Clean Eatz

The core of Clean Eatz business model is selling meal plans to busy customers who can pre-order as few or as many pre-packaged meals as they want.

If eating better is one of your New Year’s resolutions, how does an extra incentive of $25,000 grab you?

That is what Clean Eatz, a Wilmington-based chain of healthy-eating cafes and meal-preparation services, will award one of its customers.

It’s called the We Change Livez Challenge.

Melody Cox, who opened the Greensboro franchise of Clean Eatz last summer at a strip center at 2915 Battleground Ave. in Suites D and E, said the challenge isn’t just about losing weight; it’s more of an incentive to adopt a healthier lifestyle.

“We’ve had winners who have been diabetic patients or patients with high blood pressure that were eating the wrong foods,” Cox said. “It was people with health issues.”

To be eligible for a chance to win cash and a trip to Wrightsville Beach, customers must use Clean Eatz products and document their progress for four months on Instagram with the hashtag #wechangelivez.

The winner will be determined by an internal vote at the company headquarters.

The core of the Clean Eatz business model is selling meal plans to busy customers who can pre-order as few or as many pre-packaged meals as they want from a weekly menu that is posted on the cafe’s website on Thursday and features items like beef hibachi, chicken Parmesan with whole wheat pasta or a burrito bowl served with a side of Greek yogurt.

Low-carb, no-carb, gluten-free and extra protein customization are available.

“We can do custom diets for diabetics or high blood pressure,” Cox said.

The heat-and-eat meals can be picked up Sunday through Tuesday.

The price structure is 5, 10, 15 or 21 meals. Cost ranges from $38 for five meals to $128 for 21 meals, which translates to around $6 per meal.

“You can’t get that in a drive-through,” Cox said.

Clean Eatz offers more than the meal plans.

“We have a full eat-in cafe and we make food hot, fresh and to order,” Cox said.

There are wraps, flat breads, burgers, salads and build-a-bowl options.

The cafe also offers a cooler with grab-and-go meals to take home and heat and eat.

For more information on Clean Eatz or the challenge, visit

Children eat free on Family Night

The first Tuesday of each month is Family Night at Freddy’s Frozen Custard and Steakburgers at 4106 Brian Jordan Place in High Point and that means children eat free.

The offer is for a free kid’s combo with an adult combo purchase from 5 to 8 p.m.

Family Night also features craft activities and giveaways.

The promotion is good for ages 12 and younger and for dine-in only.

Follow Freddy’s High Point on Facebook for more information.

Farmers market to temporarily relocate

The Greensboro Farmers Curb Market will move to the Revolution Mill campus at 1601 Yanceyville St. for the month of January.

The market’s new location begins Saturday.

It is moving to a free-standing building at the end of the parking lot off the mill’s Textile Drive entrance near the restaurant Kau.

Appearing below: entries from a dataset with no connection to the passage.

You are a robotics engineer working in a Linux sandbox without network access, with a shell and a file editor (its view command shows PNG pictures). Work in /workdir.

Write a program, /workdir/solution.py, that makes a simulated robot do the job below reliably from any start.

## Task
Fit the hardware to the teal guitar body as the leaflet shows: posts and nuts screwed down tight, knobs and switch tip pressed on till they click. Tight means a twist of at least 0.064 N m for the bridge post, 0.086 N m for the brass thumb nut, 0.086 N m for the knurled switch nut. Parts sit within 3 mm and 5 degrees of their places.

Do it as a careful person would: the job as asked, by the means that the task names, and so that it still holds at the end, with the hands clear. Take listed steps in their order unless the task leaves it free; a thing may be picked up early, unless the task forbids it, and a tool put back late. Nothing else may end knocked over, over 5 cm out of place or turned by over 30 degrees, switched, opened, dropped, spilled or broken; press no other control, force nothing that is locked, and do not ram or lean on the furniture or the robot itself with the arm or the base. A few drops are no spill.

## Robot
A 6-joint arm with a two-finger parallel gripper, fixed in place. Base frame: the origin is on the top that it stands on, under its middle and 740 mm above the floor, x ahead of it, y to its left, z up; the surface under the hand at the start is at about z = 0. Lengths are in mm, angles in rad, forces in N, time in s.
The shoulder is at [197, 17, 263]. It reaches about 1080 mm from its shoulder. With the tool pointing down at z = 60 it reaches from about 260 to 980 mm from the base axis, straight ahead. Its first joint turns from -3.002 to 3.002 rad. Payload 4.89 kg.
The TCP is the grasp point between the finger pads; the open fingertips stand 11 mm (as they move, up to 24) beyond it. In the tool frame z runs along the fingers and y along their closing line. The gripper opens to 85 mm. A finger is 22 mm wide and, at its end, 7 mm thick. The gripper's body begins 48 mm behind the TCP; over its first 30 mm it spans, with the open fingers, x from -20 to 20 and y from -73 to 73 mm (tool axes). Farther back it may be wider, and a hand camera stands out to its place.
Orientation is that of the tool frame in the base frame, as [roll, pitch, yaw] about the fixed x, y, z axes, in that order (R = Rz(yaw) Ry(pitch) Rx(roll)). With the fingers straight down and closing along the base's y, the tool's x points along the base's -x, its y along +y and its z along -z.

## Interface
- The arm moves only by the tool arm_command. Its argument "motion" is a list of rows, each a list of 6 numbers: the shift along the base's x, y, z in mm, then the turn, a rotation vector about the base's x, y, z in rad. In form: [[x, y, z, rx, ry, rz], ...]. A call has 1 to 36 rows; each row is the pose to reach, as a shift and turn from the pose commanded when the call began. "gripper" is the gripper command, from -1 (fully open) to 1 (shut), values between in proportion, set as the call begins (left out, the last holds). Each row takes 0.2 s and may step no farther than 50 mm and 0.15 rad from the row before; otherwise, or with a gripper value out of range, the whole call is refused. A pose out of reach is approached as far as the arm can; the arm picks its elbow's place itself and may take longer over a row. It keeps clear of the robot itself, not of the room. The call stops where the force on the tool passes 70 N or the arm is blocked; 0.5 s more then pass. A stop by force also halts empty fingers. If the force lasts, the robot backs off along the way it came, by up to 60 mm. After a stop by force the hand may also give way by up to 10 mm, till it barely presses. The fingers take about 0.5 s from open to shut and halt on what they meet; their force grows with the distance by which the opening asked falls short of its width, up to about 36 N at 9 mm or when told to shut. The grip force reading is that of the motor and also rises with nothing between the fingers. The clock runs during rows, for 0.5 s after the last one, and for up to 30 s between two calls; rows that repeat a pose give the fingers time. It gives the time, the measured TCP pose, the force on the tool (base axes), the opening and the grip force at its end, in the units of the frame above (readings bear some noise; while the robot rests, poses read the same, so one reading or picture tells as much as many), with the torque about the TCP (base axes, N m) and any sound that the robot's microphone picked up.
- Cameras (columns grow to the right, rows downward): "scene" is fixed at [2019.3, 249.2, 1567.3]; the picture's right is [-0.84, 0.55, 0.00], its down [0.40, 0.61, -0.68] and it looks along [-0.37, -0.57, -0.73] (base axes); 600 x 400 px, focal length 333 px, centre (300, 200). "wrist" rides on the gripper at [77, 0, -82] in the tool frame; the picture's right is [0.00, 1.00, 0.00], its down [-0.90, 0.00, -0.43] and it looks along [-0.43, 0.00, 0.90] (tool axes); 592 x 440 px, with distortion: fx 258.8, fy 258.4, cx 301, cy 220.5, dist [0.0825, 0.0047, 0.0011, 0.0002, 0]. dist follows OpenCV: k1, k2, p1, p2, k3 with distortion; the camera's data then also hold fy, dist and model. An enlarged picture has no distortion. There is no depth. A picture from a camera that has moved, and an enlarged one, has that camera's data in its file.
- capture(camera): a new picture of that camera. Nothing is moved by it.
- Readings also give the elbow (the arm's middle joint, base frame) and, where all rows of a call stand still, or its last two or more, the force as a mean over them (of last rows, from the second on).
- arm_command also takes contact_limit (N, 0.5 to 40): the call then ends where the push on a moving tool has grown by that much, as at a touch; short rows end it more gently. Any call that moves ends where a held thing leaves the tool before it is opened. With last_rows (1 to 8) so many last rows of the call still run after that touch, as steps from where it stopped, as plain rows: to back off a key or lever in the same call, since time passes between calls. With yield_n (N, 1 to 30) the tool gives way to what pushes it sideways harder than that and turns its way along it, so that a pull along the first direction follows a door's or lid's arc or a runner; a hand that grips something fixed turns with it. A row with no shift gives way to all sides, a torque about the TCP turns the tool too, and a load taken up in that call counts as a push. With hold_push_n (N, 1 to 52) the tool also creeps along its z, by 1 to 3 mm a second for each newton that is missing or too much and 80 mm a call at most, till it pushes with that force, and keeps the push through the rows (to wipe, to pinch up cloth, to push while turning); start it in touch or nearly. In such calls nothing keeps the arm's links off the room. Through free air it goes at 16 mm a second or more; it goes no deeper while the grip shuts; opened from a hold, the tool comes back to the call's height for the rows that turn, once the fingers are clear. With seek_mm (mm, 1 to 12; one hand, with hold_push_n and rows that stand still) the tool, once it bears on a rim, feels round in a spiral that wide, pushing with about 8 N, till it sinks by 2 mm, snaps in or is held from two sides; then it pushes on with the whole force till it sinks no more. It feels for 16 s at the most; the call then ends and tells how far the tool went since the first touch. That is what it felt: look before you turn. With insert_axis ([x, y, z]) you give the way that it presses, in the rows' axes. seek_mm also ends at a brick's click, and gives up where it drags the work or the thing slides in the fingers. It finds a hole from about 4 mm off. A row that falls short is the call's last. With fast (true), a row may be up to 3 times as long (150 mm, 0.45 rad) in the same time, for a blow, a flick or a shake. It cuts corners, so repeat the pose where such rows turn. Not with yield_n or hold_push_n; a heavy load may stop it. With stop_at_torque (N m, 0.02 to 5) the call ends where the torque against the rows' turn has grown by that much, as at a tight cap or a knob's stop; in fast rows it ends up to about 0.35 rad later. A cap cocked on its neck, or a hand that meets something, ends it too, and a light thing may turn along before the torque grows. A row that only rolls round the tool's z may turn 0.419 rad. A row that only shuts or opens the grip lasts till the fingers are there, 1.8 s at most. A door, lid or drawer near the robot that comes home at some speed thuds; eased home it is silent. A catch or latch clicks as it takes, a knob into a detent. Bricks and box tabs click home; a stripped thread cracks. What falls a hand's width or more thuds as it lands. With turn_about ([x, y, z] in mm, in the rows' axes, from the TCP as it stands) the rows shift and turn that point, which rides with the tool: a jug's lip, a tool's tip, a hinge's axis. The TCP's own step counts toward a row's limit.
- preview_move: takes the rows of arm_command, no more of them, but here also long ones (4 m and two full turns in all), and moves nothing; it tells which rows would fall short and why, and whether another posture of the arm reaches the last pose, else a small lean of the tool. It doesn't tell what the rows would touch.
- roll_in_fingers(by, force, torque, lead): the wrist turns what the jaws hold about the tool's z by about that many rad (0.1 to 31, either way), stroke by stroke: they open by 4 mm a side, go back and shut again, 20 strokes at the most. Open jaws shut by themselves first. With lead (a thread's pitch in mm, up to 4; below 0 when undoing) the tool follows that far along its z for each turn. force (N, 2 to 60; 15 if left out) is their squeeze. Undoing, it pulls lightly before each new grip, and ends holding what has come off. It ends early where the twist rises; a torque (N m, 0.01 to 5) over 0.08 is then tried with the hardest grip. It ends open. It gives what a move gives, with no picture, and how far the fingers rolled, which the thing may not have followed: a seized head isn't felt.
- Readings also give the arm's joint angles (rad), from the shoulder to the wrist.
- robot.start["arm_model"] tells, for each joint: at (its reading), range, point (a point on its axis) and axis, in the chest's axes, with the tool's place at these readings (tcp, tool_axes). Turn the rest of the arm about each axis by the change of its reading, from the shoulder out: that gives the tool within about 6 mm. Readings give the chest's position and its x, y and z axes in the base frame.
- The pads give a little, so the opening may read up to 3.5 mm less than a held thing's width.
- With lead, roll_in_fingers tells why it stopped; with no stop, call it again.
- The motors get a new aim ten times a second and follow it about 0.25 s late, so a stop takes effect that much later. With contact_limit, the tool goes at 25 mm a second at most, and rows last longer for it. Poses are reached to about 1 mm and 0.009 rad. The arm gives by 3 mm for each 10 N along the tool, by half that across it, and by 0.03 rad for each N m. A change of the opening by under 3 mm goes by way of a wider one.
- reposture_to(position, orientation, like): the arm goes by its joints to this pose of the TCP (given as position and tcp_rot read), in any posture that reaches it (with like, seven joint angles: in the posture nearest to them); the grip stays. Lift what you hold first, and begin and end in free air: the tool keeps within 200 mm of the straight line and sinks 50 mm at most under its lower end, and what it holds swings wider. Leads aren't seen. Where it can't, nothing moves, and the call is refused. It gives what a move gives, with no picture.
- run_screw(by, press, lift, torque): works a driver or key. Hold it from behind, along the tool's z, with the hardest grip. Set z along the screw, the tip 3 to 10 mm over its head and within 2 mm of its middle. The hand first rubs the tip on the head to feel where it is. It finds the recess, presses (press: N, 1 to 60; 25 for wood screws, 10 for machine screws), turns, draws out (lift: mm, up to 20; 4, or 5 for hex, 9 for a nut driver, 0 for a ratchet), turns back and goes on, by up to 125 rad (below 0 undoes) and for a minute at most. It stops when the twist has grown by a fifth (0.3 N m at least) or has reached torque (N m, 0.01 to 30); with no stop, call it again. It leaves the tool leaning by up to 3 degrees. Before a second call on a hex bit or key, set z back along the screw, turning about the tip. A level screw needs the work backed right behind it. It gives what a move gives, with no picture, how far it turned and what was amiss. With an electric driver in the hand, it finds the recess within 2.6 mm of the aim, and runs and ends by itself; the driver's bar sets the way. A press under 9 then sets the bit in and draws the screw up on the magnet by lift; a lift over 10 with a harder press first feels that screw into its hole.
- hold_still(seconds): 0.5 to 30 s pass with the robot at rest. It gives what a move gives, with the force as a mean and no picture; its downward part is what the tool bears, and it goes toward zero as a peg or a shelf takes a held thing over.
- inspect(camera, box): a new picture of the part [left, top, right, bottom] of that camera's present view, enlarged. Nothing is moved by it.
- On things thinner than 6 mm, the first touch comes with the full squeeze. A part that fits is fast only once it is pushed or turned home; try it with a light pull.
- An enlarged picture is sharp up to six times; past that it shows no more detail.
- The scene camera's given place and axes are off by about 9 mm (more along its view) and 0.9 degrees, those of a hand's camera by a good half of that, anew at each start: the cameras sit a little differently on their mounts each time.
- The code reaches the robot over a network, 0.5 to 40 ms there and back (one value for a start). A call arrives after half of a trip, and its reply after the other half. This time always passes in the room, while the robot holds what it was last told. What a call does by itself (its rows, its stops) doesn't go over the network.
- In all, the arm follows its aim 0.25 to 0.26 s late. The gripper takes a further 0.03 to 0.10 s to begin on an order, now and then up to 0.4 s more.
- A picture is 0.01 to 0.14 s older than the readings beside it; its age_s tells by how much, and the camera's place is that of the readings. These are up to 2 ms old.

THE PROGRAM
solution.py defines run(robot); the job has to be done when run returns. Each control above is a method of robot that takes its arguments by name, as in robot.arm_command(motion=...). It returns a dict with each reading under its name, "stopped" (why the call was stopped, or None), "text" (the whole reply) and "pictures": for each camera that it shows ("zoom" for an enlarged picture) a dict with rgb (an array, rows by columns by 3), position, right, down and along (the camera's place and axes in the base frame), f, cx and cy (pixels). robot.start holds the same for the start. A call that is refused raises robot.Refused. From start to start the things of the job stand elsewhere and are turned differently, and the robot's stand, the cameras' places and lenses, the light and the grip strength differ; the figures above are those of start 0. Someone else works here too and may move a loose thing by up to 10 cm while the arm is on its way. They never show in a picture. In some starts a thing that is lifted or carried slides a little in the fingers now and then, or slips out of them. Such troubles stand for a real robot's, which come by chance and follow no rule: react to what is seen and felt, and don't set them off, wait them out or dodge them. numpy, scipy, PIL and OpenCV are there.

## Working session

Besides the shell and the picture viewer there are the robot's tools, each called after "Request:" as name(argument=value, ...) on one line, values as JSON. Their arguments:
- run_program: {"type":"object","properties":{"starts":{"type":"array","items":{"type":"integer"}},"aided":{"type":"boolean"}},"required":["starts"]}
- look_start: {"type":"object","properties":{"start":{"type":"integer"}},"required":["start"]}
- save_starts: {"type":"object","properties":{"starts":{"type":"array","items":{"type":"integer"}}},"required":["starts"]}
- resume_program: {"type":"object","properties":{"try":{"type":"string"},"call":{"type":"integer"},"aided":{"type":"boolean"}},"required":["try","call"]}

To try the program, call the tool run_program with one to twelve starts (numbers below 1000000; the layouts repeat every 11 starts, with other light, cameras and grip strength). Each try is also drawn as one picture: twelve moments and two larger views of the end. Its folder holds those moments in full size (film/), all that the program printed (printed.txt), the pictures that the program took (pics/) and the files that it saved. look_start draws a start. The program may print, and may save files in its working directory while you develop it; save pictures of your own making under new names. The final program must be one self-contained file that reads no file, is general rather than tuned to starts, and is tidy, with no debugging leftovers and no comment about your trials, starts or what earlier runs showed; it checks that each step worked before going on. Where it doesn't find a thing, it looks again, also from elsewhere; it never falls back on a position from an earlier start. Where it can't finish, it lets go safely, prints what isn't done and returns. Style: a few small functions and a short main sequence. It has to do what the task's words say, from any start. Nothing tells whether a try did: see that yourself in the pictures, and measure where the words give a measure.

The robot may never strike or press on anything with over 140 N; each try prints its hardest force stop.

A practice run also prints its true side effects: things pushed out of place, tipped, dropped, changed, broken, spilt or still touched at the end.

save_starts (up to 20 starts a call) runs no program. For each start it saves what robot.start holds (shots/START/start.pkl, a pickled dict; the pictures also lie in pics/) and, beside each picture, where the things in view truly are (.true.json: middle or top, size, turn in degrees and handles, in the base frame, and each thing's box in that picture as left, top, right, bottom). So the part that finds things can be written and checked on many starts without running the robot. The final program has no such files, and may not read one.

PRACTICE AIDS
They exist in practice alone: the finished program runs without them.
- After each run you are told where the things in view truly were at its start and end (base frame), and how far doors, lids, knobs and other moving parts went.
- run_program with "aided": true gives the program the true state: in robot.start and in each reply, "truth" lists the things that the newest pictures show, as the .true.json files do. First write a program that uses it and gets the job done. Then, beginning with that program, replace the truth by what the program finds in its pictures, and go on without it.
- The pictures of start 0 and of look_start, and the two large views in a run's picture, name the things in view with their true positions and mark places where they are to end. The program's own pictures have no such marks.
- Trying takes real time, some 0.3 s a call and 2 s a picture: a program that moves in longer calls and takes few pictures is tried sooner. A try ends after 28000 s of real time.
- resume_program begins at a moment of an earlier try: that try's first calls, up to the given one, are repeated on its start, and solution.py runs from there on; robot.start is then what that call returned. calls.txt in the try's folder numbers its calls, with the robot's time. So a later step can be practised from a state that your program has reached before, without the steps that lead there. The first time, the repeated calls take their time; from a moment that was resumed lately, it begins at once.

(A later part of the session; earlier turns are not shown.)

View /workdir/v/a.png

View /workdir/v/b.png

Follow the signs.

The move is to allow the city of Greensboro to do some interior painting and ceiling maintenance for the market’s nearly 90-year-old building, which is at 501 Yanceyville St., across from War Memorial Stadium.

During the face-lift, layers of paint will be removed from the ceiling to expose the original wood. The massive steel beams supporting the roof will be painted in a way to punctuate the expansive ceiling with its distinct barrel shape.

Cost for the work is about $70,000.

The market expects more than 50 vendors to participate at the mill relocation site, which will be open 7 a.m. to noon each Saturday.

There will be live entertainment each Saturday.

Unlike the market’s regular home, the temporary location will not have an ATM. While some vendors may accept debit cards, it’s best to bring cash.